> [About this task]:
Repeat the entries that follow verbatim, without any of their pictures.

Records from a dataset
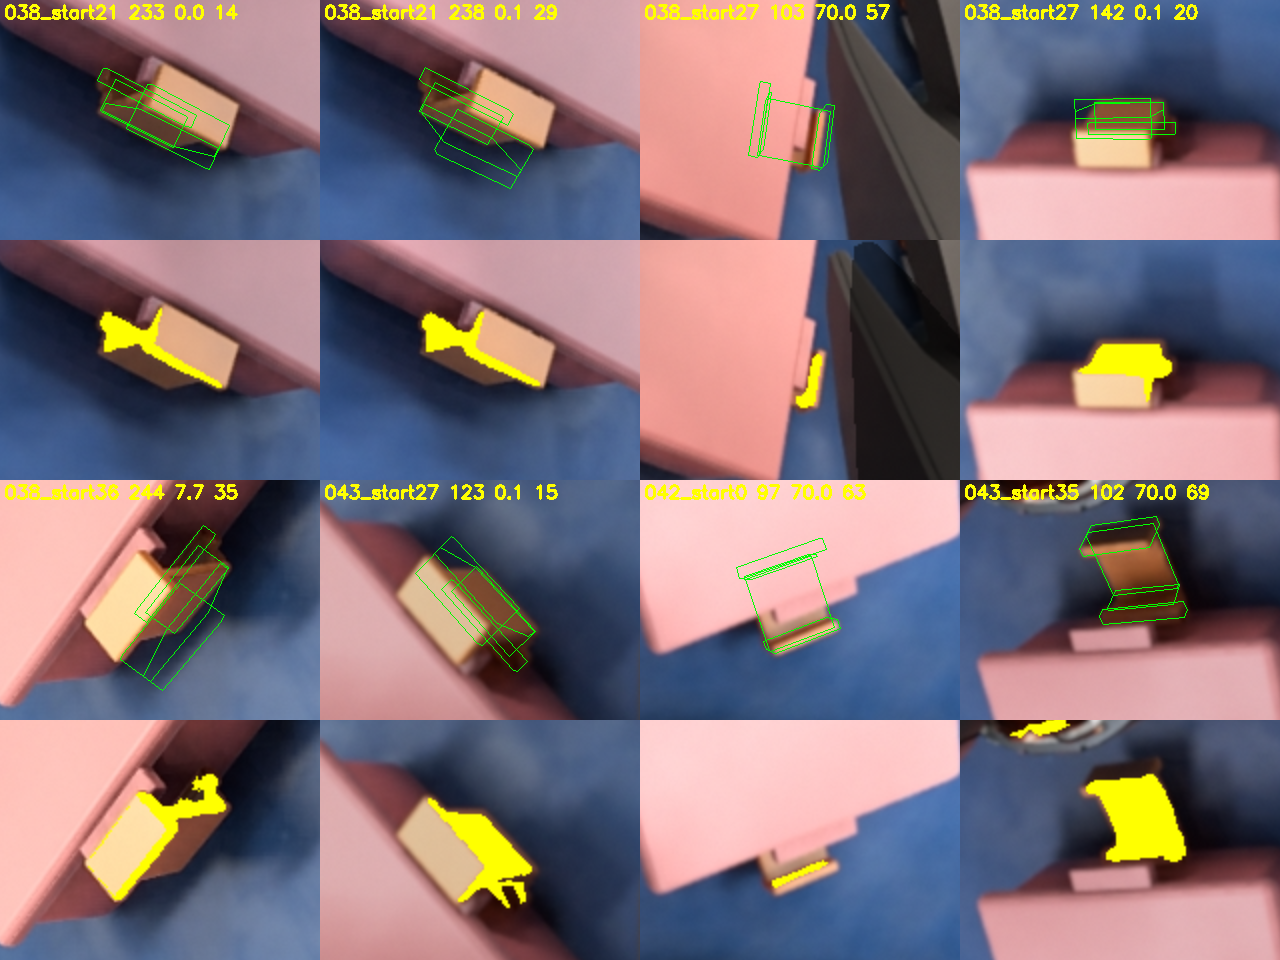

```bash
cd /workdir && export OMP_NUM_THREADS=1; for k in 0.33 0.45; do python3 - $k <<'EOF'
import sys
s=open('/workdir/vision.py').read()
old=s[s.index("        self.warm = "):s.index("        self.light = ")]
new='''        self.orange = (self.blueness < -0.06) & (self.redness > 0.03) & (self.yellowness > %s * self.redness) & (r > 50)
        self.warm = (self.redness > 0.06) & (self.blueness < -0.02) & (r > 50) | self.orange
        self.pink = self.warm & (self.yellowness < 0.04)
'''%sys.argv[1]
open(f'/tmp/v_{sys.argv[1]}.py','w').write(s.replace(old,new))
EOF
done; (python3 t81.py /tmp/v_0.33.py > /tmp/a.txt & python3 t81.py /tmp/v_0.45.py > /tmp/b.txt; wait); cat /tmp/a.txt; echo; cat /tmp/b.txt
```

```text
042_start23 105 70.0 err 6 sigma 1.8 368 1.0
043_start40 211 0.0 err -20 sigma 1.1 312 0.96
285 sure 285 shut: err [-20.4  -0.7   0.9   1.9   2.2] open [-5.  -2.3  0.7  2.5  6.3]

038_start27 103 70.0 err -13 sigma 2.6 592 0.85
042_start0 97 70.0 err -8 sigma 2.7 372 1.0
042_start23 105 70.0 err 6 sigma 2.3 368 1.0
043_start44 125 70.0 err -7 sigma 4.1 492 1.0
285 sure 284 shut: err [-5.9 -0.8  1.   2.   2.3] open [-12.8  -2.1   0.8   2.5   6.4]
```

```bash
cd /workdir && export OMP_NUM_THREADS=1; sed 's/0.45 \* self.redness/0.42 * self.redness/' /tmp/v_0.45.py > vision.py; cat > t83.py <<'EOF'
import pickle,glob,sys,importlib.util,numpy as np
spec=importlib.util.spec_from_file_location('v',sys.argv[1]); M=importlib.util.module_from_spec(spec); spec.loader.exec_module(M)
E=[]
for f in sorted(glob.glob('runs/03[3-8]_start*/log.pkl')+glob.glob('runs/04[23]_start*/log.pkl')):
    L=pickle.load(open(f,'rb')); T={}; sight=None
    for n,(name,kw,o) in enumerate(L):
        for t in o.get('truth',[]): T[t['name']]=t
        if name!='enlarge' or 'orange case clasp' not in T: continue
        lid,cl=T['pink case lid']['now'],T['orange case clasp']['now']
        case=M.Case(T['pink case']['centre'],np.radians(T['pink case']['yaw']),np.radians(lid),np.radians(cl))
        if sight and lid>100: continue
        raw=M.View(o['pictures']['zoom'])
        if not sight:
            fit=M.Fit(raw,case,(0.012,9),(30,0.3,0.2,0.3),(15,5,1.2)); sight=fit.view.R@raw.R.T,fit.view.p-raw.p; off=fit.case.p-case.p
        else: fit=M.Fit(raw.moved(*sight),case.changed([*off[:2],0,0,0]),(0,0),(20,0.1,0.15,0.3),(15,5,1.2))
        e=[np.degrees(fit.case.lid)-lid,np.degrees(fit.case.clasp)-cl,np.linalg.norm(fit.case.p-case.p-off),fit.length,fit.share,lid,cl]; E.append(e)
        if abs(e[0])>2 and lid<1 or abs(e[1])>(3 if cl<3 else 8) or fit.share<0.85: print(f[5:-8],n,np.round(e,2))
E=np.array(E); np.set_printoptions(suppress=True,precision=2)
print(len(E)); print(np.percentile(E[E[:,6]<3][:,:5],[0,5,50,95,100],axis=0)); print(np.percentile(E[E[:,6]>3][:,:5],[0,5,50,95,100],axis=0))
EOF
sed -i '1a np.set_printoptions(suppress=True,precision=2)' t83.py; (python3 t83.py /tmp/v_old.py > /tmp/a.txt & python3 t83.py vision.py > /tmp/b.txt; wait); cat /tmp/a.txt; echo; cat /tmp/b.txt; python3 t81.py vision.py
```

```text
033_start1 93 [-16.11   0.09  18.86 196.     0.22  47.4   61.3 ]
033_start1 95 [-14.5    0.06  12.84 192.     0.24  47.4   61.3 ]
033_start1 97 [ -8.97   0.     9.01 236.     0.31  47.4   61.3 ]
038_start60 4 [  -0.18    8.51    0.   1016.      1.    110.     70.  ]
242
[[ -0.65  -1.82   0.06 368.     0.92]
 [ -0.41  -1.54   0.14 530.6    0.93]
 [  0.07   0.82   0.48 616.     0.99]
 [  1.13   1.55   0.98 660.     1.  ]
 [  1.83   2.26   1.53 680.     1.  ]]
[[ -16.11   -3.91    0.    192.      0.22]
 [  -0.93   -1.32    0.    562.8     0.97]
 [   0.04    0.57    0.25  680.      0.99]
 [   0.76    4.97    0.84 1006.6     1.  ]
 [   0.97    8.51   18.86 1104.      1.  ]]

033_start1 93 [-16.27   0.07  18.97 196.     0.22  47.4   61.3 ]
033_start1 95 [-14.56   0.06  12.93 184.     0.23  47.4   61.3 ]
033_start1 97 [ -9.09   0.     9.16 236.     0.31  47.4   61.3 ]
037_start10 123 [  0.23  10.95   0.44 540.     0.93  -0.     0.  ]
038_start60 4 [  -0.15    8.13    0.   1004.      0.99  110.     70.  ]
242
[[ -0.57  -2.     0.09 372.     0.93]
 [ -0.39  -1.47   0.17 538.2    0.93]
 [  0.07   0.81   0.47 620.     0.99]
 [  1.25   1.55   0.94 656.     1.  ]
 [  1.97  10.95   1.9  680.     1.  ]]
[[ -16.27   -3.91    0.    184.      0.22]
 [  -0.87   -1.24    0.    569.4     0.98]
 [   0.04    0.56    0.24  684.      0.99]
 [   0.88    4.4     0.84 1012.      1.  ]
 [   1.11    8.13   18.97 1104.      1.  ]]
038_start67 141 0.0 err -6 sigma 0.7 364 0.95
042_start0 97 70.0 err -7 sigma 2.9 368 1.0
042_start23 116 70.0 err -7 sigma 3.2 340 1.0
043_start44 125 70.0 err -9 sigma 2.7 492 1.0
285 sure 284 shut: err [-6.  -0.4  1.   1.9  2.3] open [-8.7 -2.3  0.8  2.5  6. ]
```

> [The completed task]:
```bash
cd /workdir && export OMP_NUM_THREADS=1; for k in 0.33 0.45; do python3 - $k <<'EOF'
import sys
s=open('/workdir/vision.py').read()
old=s[s.index("        self.warm = "):s.index("        self.light = ")]
new='''        self.orange = (self.blueness < -0.06) & (self.redness > 0.03) & (self.yellowness > %s * self.redness) & (r > 50)
        self.warm = (self.redness > 0.06) & (self.blueness < -0.02) & (r > 50) | self.orange
        self.pink = self.warm & (self.yellowness < 0.04)
'''%sys.argv[1]
open(f'/tmp/v_{sys.argv[1]}.py','w').write(s.replace(old,new))
EOF
done; (python3 t81.py /tmp/v_0.33.py > /tmp/a.txt & python3 t81.py /tmp/v_0.45.py > /tmp/b.txt; wait); cat /tmp/a.txt; echo; cat /tmp/b.txt
```

```text
042_start23 105 70.0 err 6 sigma 1.8 368 1.0
043_start40 211 0.0 err -20 sigma 1.1 312 0.96
285 sure 285 shut: err [-20.4  -0.7   0.9   1.9   2.2] open [-5.  -2.3  0.7  2.5  6.3]

038_start27 103 70.0 err -13 sigma 2.6 592 0.85
042_start0 97 70.0 err -8 sigma 2.7 372 1.0
042_start23 105 70.0 err 6 sigma 2.3 368 1.0
043_start44 125 70.0 err -7 sigma 4.1 492 1.0
285 sure 284 shut: err [-5.9 -0.8  1.   2.   2.3] open [-12.8  -2.1   0.8   2.5   6.4]
```

```bash
cd /workdir && export OMP_NUM_THREADS=1; sed 's/0.45 \* self.redness/0.42 * self.redness/' /tmp/v_0.45.py > vision.py; cat > t83.py <<'EOF'
import pickle,glob,sys,importlib.util,numpy as np
spec=importlib.util.spec_from_file_location('v',sys.argv[1]); M=importlib.util.module_from_spec(spec); spec.loader.exec_module(M)
E=[]
for f in sorted(glob.glob('runs/03[3-8]_start*/log.pkl')+glob.glob('runs/04[23]_start*/log.pkl')):
    L=pickle.load(open(f,'rb')); T={}; sight=None
    for n,(name,kw,o) in enumerate(L):
        for t in o.get('truth',[]): T[t['name']]=t
        if name!='enlarge' or 'orange case clasp' not in T: continue
        lid,cl=T['pink case lid']['now'],T['orange case clasp']['now']
        case=M.Case(T['pink case']['centre'],np.radians(T['pink case']['yaw']),np.radians(lid),np.radians(cl))
        if sight and lid>100: continue
        raw=M.View(o['pictures']['zoom'])
        if not sight:
            fit=M.Fit(raw,case,(0.012,9),(30,0.3,0.2,0.3),(15,5,1.2)); sight=fit.view.R@raw.R.T,fit.view.p-raw.p; off=fit.case.p-case.p
        else: fit=M.Fit(raw.moved(*sight),case.changed([*off[:2],0,0,0]),(0,0),(20,0.1,0.15,0.3),(15,5,1.2))
        e=[np.degrees(fit.case.lid)-lid,np.degrees(fit.case.clasp)-cl,np.linalg.norm(fit.case.p-case.p-off),fit.length,fit.share,lid,cl]; E.append(e)
        if abs(e[0])>2 and lid<1 or abs(e[1])>(3 if cl<3 else 8) or fit.share<0.85: print(f[5:-8],n,np.round(e,2))
E=np.array(E); np.set_printoptions(suppress=True,precision=2)
print(len(E)); print(np.percentile(E[E[:,6]<3][:,:5],[0,5,50,95,100],axis=0)); print(np.percentile(E[E[:,6]>3][:,:5],[0,5,50,95,100],axis=0))
EOF
sed -i '1a np.set_printoptions(suppress=True,precision=2)' t83.py; (python3 t83.py /tmp/v_old.py > /tmp/a.txt & python3 t83.py vision.py > /tmp/b.txt; wait); cat /tmp/a.txt; echo; cat /tmp/b.txt; python3 t81.py vision.py
```

```text
033_start1 93 [-16.11   0.09  18.86 196.     0.22  47.4   61.3 ]
033_start1 95 [-14.5    0.06  12.84 192.     0.24  47.4   61.3 ]
033_start1 97 [ -8.97   0.     9.01 236.     0.31  47.4   61.3 ]
038_start60 4 [  -0.18    8.51    0.   1016.      1.    110.     70.  ]
242
[[ -0.65  -1.82   0.06 368.     0.92]
 [ -0.41  -1.54   0.14 530.6    0.93]
 [  0.07   0.82   0.48 616.     0.99]
 [  1.13   1.55   0.98 660.     1.  ]
 [  1.83   2.26   1.53 680.     1.  ]]
[[ -16.11   -3.91    0.    192.      0.22]
 [  -0.93   -1.32    0.    562.8     0.97]
 [   0.04    0.57    0.25  680.      0.99]
 [   0.76    4.97    0.84 1006.6     1.  ]
 [   0.97    8.51   18.86 1104.      1.  ]]

033_start1 93 [-16.27   0.07  18.97 196.     0.22  47.4   61.3 ]
033_start1 95 [-14.56   0.06  12.93 184.     0.23  47.4   61.3 ]
033_start1 97 [ -9.09   0.     9.16 236.     0.31  47.4   61.3 ]
037_start10 123 [  0.23  10.95   0.44 540.     0.93  -0.     0.  ]
038_start60 4 [  -0.15    8.13    0.   1004.      0.99  110.     70.  ]
242
[[ -0.57  -2.     0.09 372.     0.93]
 [ -0.39  -1.47   0.17 538.2    0.93]
 [  0.07   0.81   0.47 620.     0.99]
 [  1.25   1.55   0.94 656.     1.  ]
 [  1.97  10.95   1.9  680.     1.  ]]
[[ -16.27   -3.91    0.    184.      0.22]
 [  -0.87   -1.24    0.    569.4     0.98]
 [   0.04    0.56    0.24  684.      0.99]
 [   0.88    4.4     0.84 1012.      1.  ]
 [   1.11    8.13   18.97 1104.      1.  ]]
038_start67 141 0.0 err -6 sigma 0.7 364 0.95
042_start0 97 70.0 err -7 sigma 2.9 368 1.0
042_start23 116 70.0 err -7 sigma 3.2 340 1.0
043_start44 125 70.0 err -9 sigma 2.7 492 1.0
285 sure 284 shut: err [-6.  -0.4  1.   1.9  2.3] open [-8.7 -2.3  0.8  2.5  6. ]
```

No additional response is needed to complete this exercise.